Я заметил на полке оружейное масло.
– Можно?
– Разумеется! А вам есть что смазывать?
Не говоря ни слова, я достал пистолет, разрядил и разобрал его на части прямо при квартирной хозяйке.
– «Баярд» тридцать второго калибра! – воскликнула тетя Эдна. – Подожди, Питер, у меня есть для тебя подарок!
Миссис Хантингтон испарилась вместе со стулом. На лестнице затихли ее уверенные шаги. Иногда стул ударялся о ступени и тогда негромкий удар эхом отдавался в коридоре.
Я вычистил, смазал и собрал пистолет. Оттянул затвор и нажал на спуск. Клацнул скрытый курок. Я хотел перезарядить и убрать оружие обратно в кобуру, но в дверях появилась миссис Хантингтон.
– Нашла! – она положила на верстак две картонные коробки. – У моего покойного мужа был такой же «Баярд». Он сейчас в музее военно-морского флота.

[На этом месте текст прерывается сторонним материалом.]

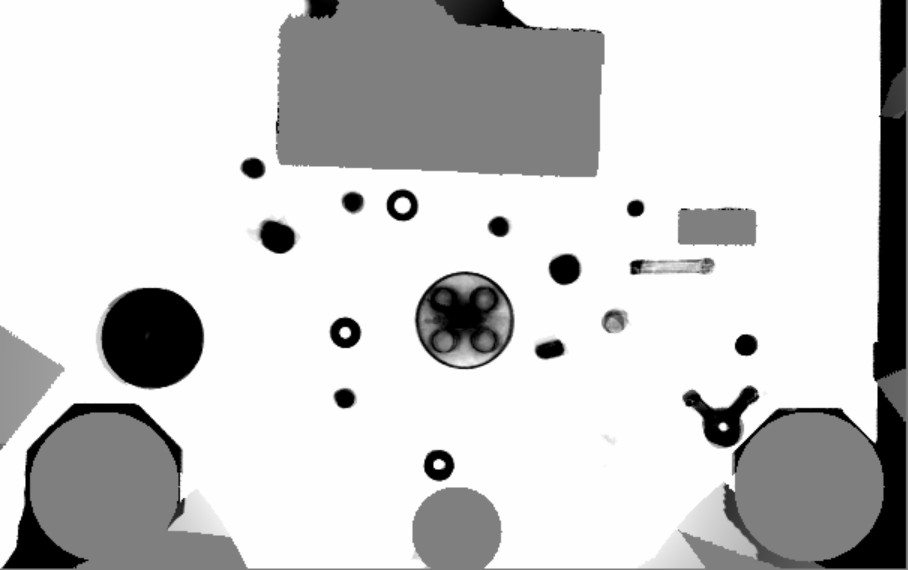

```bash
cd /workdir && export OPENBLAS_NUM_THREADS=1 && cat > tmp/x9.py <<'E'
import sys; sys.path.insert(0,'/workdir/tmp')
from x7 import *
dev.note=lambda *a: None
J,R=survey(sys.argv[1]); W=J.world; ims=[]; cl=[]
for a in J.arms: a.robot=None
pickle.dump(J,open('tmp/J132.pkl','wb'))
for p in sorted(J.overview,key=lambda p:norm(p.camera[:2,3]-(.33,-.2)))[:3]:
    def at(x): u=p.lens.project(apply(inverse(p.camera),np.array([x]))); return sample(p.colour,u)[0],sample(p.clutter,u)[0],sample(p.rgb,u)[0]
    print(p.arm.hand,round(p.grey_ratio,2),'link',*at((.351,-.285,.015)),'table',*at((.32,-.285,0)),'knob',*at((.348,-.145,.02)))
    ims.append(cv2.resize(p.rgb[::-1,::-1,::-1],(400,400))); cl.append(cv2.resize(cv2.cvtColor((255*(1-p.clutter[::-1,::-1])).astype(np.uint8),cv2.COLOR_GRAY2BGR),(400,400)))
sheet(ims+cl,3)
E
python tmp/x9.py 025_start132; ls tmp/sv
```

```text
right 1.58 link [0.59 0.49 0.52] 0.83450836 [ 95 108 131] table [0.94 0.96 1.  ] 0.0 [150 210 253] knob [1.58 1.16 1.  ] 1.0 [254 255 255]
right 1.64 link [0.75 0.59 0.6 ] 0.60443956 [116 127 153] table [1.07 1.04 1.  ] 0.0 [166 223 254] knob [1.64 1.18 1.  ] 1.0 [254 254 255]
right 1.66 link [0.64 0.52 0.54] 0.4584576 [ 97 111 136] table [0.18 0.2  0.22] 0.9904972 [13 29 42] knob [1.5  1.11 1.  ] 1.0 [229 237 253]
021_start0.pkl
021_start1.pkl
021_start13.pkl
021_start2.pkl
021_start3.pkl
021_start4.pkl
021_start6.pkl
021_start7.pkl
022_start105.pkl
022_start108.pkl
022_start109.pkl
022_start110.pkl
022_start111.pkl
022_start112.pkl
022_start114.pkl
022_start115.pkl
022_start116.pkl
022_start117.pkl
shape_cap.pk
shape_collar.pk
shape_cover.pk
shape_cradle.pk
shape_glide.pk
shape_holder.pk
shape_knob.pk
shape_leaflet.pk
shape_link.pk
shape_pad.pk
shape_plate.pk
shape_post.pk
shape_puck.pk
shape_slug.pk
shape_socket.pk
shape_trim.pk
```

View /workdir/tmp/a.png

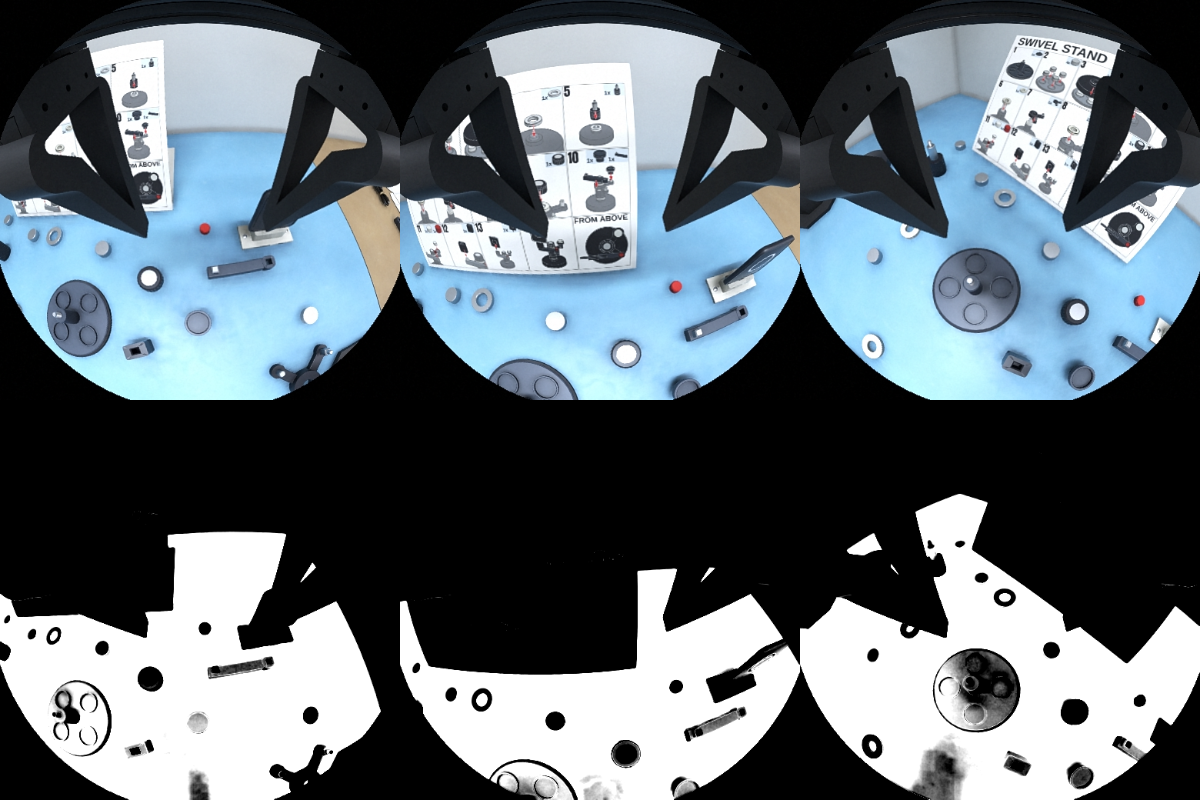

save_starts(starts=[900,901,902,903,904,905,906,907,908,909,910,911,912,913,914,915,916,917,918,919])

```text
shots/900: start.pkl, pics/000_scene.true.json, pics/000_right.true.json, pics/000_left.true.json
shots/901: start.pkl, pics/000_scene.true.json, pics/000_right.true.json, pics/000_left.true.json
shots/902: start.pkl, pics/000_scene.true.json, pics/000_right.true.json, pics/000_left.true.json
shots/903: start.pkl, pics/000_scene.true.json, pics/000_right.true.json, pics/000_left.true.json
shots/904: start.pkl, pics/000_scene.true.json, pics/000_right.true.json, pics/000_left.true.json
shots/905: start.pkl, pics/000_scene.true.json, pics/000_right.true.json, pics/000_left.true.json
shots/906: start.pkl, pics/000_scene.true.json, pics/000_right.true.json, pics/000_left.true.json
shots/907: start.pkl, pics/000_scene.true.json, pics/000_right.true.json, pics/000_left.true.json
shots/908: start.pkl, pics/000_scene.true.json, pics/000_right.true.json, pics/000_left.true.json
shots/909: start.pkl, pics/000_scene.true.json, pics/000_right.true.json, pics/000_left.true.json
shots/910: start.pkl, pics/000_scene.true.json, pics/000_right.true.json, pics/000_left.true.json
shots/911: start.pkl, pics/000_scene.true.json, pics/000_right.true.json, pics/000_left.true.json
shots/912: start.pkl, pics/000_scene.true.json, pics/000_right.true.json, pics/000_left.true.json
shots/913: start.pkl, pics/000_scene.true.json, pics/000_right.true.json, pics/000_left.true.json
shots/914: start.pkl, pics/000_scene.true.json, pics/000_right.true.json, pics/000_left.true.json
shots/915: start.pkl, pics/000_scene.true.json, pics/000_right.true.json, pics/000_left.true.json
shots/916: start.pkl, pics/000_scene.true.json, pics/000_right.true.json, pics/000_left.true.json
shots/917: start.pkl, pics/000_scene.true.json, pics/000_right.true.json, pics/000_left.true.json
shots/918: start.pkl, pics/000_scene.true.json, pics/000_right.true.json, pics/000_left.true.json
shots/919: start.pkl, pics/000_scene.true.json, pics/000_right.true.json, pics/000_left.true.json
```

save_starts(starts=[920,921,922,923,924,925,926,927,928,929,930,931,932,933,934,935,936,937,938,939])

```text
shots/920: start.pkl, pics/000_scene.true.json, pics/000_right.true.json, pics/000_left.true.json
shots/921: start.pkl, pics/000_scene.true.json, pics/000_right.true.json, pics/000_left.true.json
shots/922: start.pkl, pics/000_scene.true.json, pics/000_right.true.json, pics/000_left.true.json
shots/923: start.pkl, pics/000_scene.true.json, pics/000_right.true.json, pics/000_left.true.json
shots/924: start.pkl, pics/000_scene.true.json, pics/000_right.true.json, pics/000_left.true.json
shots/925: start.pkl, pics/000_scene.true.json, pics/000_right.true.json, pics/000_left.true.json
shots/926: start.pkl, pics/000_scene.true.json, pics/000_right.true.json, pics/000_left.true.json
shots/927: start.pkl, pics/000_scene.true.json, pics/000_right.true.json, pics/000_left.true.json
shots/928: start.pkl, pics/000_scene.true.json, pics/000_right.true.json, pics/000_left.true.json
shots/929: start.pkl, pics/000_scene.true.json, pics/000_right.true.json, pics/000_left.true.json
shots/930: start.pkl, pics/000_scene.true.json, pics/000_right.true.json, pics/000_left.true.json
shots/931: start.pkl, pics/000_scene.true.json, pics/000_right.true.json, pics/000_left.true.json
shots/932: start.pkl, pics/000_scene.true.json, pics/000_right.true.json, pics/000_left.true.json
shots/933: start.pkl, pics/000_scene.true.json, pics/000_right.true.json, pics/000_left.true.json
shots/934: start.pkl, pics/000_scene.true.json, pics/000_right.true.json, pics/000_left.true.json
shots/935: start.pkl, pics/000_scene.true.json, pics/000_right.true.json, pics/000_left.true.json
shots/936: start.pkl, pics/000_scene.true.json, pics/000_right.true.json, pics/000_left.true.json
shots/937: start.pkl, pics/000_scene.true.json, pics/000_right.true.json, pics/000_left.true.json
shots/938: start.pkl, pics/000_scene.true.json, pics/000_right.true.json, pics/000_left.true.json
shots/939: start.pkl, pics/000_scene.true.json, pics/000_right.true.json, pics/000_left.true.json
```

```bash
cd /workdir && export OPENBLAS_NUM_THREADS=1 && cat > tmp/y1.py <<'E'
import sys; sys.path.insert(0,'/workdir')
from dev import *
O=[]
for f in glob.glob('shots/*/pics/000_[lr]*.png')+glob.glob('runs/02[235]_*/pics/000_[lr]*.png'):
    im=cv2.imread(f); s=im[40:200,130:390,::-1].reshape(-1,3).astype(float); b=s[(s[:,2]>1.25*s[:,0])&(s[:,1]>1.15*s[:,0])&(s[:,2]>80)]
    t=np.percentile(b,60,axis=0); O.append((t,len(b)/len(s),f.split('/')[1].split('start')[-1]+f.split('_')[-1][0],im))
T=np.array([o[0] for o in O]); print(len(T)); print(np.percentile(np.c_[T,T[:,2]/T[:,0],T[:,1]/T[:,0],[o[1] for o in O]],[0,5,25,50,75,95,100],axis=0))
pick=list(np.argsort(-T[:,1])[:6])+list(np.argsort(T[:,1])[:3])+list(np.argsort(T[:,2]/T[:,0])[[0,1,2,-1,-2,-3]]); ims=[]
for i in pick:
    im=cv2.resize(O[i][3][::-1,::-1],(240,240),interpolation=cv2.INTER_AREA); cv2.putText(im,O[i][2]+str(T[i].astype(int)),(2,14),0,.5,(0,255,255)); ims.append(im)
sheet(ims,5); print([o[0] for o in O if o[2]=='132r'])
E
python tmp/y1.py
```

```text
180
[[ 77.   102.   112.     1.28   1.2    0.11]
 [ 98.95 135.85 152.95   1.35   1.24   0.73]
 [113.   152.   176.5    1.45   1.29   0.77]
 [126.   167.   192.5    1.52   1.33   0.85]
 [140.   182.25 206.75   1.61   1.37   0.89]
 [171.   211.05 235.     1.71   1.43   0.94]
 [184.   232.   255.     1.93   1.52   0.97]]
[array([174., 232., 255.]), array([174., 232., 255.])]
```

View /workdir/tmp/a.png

Я раскрыл коробку. Желтые тупоносые патроны с пулей, окрашенной в красный цвет, грозно торчали из упаковки, похожей на решетку. Тридцать второй калибр. Как раз для моего «Баярда». Ничего себе подарочек.
– Так ваш муж моряк? – рассеянно спросил я.
– Во время войны командовал эсминцем. Я всегда боялась, когда он уходил с конвоем. Знаете, он рассказывал, что союзные моряки редко видели врага. Просто соседнее судно вдруг взрывается и тонет. Тогда они подбирают людей и идут дальше…
Я ждал продолжения рассказа, но миссис Хантингтон молчала. На глазах выступили слезы. Она смахнула их платком.